The draft CONOPS proposes a way of staging the changeover. For those regions of the world where existing magnetic declination is small, VORs could safely be aligned today to within +/-4° of True North – a move that would still fall within the current tolerance of many states.

Canada uses +/-2° as a tolerance, but given the amount of magnetic variation change from coast to coast, the nation would have to rotate its VORs anyway.

For many aerodromes in areas where the variation is less than +/-10° of True North, no immediate change to runway numbering – or to airport manuals – would be required. Indeed, the draft CONOPS notes, it could be argued that no change would ever be required.

Change would have to be more carefully managed in other areas, which are predominantly either oceanic, or cover Brazil, Canada, Russia and the USA: the states most accustomed to having to implement updated variation values.

Magnetic variation map

Since most carriers already use True tracks during oceanic operations, there would be little or no change for the ANSPs managing oceanic areas, or those bordering them.

Admittedly, there would be other small but important details that would need attending to. For example, airport air traffic services would need to ensure that adjusted vector headings for common procedures were included in any memory aids for controllers.

With the exception of NDB approaches and vector headings, most other conventional and PBN procedures are now track-based anyway, allowing correct tracks over the ground to continue during the change period. However, the heading error would appear as apparent wind drift, which could be misleading to aircrew.

Crew confusion also could arise from changes to routines, especially to oft-flown procedures.

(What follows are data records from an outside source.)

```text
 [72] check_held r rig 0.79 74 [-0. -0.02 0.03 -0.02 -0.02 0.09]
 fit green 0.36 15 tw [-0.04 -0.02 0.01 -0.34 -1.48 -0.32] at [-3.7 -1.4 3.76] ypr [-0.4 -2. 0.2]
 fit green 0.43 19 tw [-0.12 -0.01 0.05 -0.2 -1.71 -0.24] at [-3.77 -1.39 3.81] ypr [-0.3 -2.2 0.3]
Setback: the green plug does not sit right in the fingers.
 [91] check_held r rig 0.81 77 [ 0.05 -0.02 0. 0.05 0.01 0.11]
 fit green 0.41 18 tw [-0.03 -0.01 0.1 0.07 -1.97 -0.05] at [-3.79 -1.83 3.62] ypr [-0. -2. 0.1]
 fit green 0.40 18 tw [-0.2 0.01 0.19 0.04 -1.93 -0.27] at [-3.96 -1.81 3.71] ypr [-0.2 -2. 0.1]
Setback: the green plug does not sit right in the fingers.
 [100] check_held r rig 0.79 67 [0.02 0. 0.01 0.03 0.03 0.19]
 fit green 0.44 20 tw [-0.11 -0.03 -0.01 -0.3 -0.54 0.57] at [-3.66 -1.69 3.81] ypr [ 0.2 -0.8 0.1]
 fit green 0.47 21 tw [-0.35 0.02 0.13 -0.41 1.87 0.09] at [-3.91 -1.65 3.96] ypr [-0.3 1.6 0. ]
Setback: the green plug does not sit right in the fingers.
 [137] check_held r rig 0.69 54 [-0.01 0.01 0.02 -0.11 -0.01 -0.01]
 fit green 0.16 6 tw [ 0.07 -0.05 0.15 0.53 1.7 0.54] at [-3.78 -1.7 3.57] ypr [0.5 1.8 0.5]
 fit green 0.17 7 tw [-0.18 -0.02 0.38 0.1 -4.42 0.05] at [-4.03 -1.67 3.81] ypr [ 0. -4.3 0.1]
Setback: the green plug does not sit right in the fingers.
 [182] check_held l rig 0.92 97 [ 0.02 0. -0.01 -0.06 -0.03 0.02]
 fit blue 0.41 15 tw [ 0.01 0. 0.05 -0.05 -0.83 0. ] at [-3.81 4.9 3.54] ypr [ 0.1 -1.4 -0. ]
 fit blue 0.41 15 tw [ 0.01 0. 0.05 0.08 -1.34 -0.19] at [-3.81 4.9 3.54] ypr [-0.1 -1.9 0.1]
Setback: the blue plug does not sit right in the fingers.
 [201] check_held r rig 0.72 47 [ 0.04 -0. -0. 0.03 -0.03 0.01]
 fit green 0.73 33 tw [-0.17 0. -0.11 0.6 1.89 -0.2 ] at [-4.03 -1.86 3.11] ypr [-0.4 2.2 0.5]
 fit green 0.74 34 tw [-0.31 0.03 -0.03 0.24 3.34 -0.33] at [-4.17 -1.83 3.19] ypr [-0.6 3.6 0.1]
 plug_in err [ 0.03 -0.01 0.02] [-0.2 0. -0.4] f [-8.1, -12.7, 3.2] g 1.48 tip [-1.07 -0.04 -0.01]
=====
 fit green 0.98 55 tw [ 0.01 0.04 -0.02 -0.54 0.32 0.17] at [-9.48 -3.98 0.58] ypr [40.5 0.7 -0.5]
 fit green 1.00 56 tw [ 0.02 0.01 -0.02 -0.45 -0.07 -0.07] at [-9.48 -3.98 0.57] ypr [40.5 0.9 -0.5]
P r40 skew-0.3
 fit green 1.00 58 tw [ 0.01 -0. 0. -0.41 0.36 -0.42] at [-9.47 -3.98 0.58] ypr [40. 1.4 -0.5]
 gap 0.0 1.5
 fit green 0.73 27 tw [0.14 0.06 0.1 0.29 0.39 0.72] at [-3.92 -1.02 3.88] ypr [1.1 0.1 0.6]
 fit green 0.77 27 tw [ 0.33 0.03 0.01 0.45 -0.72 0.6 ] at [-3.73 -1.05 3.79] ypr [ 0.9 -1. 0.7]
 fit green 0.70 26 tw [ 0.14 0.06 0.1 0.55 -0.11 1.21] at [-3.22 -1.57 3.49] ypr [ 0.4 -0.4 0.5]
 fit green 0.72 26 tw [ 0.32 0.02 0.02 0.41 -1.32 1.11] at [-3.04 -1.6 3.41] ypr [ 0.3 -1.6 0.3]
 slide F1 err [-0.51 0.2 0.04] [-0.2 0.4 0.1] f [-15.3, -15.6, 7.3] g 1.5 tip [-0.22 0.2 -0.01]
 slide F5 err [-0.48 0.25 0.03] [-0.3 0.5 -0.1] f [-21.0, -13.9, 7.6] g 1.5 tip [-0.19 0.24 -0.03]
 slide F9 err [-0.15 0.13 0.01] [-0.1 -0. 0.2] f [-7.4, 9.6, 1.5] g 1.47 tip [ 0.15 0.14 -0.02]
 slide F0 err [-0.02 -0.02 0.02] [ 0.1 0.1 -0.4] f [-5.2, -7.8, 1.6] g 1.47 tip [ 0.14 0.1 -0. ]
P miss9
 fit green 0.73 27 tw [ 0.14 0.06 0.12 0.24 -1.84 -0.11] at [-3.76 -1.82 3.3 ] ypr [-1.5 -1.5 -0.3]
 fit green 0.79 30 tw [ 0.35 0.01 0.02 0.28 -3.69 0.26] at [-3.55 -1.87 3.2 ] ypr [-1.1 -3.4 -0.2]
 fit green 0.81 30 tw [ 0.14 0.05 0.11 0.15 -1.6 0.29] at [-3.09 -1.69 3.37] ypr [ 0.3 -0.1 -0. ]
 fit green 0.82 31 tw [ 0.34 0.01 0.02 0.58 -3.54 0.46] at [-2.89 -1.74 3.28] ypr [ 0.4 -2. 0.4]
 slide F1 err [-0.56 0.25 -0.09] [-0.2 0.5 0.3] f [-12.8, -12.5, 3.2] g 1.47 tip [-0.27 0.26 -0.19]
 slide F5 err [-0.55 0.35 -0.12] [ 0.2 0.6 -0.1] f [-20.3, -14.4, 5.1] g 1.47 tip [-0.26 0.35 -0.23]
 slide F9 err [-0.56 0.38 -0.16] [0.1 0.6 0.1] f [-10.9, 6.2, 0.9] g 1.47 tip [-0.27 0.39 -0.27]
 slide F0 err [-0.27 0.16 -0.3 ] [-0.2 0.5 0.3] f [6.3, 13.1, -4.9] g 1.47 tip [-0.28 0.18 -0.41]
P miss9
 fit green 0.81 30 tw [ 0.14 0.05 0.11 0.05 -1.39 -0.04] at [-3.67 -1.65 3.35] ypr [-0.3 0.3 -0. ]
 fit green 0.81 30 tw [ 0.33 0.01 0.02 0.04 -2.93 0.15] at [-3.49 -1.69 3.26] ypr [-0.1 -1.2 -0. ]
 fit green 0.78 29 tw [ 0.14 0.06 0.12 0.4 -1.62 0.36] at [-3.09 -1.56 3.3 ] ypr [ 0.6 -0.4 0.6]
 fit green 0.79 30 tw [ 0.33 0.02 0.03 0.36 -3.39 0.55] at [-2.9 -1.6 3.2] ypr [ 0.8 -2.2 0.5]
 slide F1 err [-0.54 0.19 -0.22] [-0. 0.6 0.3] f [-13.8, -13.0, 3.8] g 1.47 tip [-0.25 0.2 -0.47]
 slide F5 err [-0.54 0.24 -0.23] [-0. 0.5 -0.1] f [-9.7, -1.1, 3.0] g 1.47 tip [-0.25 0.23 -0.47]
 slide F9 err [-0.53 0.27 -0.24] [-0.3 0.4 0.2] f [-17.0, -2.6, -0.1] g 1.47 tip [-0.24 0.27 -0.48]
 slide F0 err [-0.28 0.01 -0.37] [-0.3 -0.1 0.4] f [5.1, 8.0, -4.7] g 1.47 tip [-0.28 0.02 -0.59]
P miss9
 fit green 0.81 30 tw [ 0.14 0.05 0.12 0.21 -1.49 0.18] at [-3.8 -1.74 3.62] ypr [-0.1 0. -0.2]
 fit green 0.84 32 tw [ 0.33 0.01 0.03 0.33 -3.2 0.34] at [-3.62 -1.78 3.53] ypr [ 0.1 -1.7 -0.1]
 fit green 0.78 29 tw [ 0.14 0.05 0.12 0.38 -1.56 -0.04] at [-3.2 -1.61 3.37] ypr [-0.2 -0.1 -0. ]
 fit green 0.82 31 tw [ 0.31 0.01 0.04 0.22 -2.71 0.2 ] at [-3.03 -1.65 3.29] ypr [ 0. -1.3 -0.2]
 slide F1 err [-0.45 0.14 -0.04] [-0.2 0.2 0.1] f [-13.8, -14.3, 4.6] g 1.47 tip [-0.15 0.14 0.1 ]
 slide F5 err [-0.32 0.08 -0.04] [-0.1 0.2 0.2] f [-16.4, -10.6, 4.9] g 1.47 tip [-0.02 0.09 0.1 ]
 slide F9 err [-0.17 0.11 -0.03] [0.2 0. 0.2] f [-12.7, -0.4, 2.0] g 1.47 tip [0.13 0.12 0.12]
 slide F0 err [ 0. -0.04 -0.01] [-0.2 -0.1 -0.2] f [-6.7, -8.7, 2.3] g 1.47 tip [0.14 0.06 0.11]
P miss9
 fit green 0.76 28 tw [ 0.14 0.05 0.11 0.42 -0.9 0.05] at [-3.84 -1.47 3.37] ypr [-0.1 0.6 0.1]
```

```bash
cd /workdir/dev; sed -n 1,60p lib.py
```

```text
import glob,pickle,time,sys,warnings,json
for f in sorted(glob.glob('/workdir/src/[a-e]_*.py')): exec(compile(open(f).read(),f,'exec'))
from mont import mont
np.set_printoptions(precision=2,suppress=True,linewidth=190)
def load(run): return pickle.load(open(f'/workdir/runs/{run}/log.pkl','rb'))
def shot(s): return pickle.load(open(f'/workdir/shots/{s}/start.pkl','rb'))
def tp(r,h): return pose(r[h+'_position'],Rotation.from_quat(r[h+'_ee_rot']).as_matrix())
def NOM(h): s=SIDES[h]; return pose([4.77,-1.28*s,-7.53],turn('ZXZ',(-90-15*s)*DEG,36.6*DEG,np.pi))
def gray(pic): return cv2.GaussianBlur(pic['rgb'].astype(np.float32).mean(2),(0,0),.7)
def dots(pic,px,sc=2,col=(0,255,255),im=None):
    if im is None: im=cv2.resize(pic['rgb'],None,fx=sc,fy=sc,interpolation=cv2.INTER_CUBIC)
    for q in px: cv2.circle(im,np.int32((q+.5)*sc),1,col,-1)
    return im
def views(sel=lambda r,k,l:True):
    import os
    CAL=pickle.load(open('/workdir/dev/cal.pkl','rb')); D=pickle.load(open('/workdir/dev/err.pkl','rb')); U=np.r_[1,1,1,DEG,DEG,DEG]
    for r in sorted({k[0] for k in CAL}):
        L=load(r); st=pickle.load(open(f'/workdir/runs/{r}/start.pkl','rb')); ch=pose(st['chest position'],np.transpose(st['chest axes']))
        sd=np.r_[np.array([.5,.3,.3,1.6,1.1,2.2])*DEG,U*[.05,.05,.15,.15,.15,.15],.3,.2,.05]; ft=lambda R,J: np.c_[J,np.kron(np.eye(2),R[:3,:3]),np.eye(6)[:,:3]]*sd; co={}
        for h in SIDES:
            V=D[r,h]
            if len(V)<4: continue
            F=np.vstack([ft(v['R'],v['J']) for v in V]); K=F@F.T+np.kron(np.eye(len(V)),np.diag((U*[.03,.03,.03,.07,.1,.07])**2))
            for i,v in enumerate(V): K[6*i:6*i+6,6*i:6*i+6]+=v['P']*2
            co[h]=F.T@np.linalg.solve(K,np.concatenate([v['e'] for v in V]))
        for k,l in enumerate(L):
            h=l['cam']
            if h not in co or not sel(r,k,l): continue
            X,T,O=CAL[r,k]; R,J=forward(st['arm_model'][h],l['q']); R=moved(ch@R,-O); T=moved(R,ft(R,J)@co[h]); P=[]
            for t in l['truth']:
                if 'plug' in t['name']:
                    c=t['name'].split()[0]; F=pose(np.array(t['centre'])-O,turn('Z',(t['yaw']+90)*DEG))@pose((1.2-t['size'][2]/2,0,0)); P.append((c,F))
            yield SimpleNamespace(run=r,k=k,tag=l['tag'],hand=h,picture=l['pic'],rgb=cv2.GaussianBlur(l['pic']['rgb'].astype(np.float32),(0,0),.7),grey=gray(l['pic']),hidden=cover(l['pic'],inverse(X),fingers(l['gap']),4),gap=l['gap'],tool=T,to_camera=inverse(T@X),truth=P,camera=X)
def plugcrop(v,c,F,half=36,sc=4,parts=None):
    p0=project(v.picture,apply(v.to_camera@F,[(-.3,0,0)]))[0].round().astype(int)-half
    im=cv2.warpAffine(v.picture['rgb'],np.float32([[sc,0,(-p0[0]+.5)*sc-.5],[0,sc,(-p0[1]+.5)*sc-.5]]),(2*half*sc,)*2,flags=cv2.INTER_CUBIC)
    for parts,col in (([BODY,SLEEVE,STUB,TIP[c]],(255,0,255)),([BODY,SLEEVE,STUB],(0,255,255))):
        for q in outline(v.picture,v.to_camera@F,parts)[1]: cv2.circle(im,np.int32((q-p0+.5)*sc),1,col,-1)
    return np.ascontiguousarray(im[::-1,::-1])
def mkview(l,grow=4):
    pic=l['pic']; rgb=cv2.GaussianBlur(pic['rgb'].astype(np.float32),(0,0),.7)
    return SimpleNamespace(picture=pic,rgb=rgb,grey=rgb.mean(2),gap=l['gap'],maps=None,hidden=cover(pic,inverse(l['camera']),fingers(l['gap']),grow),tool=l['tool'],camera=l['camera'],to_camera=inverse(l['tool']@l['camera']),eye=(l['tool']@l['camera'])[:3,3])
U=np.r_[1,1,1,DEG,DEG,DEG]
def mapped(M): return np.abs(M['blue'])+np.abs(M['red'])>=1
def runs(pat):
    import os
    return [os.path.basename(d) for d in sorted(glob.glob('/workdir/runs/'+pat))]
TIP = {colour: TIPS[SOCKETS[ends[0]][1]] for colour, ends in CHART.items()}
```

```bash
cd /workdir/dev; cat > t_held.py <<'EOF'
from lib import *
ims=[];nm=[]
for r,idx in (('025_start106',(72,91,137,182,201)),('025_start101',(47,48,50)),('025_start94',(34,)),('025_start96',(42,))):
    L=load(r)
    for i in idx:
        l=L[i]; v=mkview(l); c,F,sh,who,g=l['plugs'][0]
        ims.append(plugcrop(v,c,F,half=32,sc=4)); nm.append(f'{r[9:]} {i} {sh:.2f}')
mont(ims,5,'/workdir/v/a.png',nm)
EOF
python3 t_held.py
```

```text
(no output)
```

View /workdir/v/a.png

However, there is arguably already plenty of potential for confusion in a system that continues to use two heading references, one of which is variable.

Examples exist of repeated heading reference problems that are endemic to the existing magnetic navigation system.

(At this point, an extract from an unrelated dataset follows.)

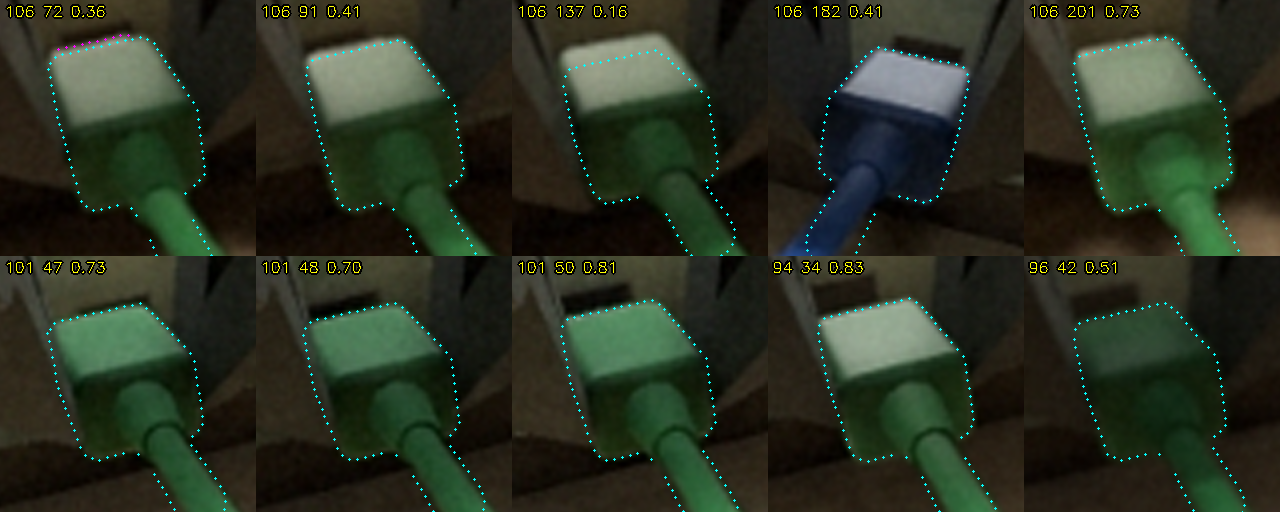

In one incident, a Boeing 757’s pilots were flying a CAT II approach to runway 29 at St John’s, Newfoundland, Canada. When it intercepted the localizer, the aircraft rolled back and forth across the localiser trying to maintain the centreline. The cause was that the magnetic variation (mag var) of the published procedure differed from the out-of-date mag var tables in the aircraft’s inertial reference unit (IRU).

MISALIGNED IMAGE

Also in Canada, a crew was testing the CAT III approach to Calgary’s new runway 17L, when they observed that the synthetic runway image in the head-up guidance system was misaligned by 7° versus the actual runway. The crew ran the same test again after the aircraft had been fitted with new IRUs for which the tables had been updated from 2010 to 2015 information, and the synthetic and actual world aligned perfectly.

Air Canada 787 Calgary

In the months that followed this event, many crews conducting autolands on 17R at Calgary reported their aircraft moving off the centreline when transitioning to autonomous flare mode. In all cases, their aircraft were found to have out-of-date mag var tables in their IRUs.

Canada’s CONOPS for 2030 offers a route to modernity and the avoidance of needless costs for the aviation industry. Moreover, the case for embracing the Mag2True shift is likely to become unstoppable as the numbers of remotely piloted air systems and autonomous platforms – which navigate in True – increase globally.

As such, why would aviation want to persist with two systems of reference?